As an expert leader, you likely have strong opinions and ideas about the best way to do things — and you may find yourself telling others what and how it needs to be done. (Obviously, many employees will view this as micro-managing.) And while you know listening is important, maybe you listen more attentively to others who share your perspective and tend to zone out to those who hold a different opinion. When things are not going smoothly you tend to jump in, carry the load, and get it done right.

Influential leaders capture our trust and engage us to commit to a shared future. They inspire us to want to work in coordination with others to uphold our promises and achieve our vision. They connect to us in conversation and listen for what we care about and are genuinely curious to understand our perspective.

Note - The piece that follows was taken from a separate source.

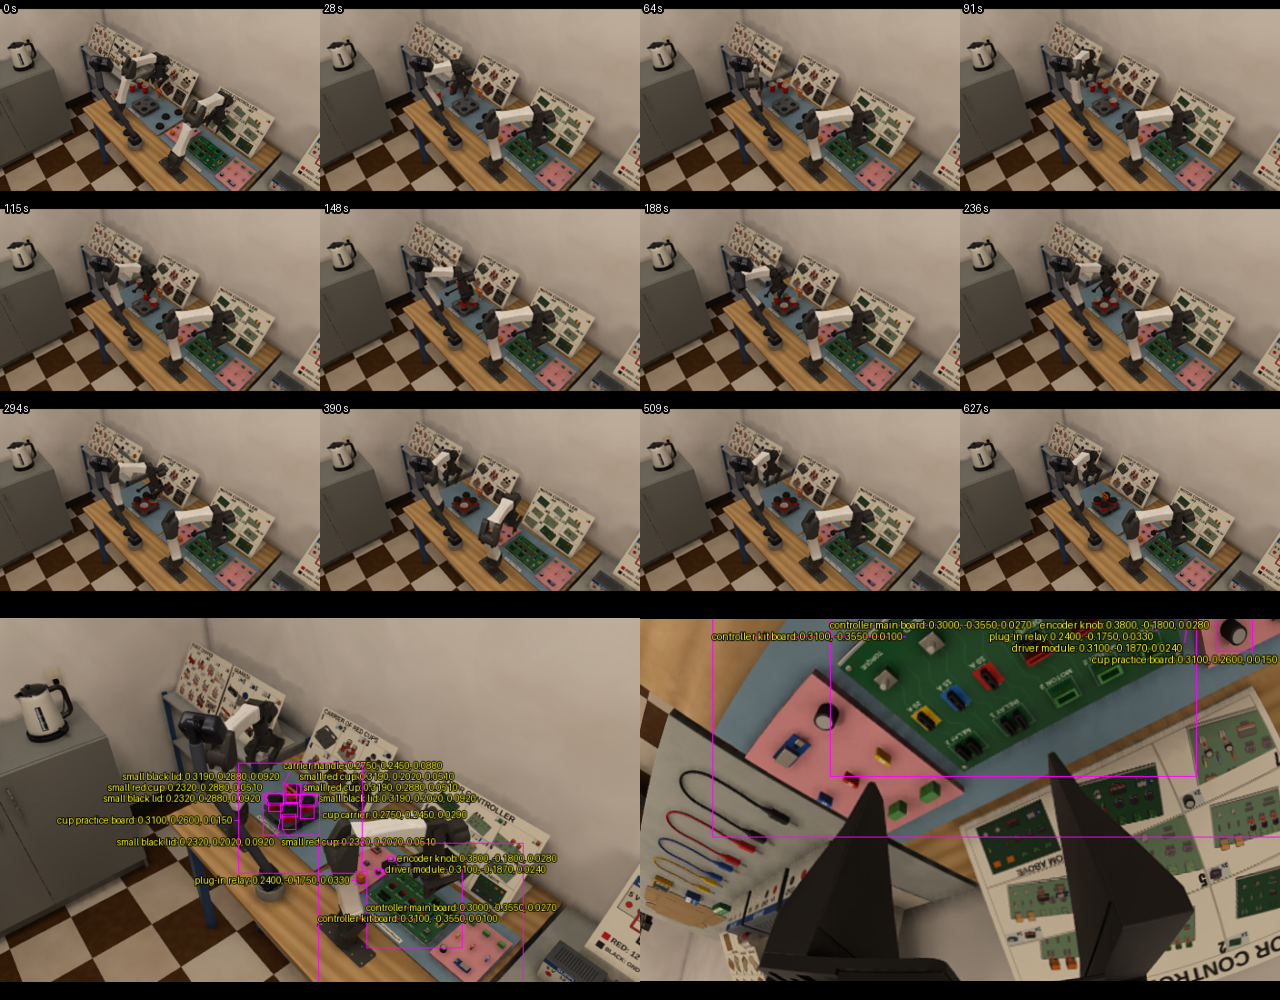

Leaders who create a following have more than expertise.

They have presence.

Presence is a way of being and connecting with others that allows for both people to be who they are without hiding behind the mask of the expert. Dropping the expert mask is to show someone your vulnerability. This creates a challenge for those of us who have been successful by sharing what we know with others. We may have powerful stories about the consequences of not knowing and fear embarrassment or rejection when we share what we don’t know.

Letting go of having to know is risky business and can provoke fears of unwanted criticism from others (and ourselves). Not knowing can provoke an assessment that we don’t need to know it or it’s not important — or, it can trigger us to believe that we should know and we’d better put our head down and figure it out. We may also get caught in the experience of feeling like an imposter, that we don’t deserve to be in this position and it’s only a matter of time before somebody discovers our incompetence.

When leading from an expert mindset our focal points are:

What we know
How we perform
What will happen to us if we don’t know
The light is shining on us rather than towards others. An expert mindset will drive us to go it alone until we have things figured out and exclude our colleagues, teams and families along the way. We narrow our focus and draw inward rather than extend outward, limiting our ability to fully engage with others.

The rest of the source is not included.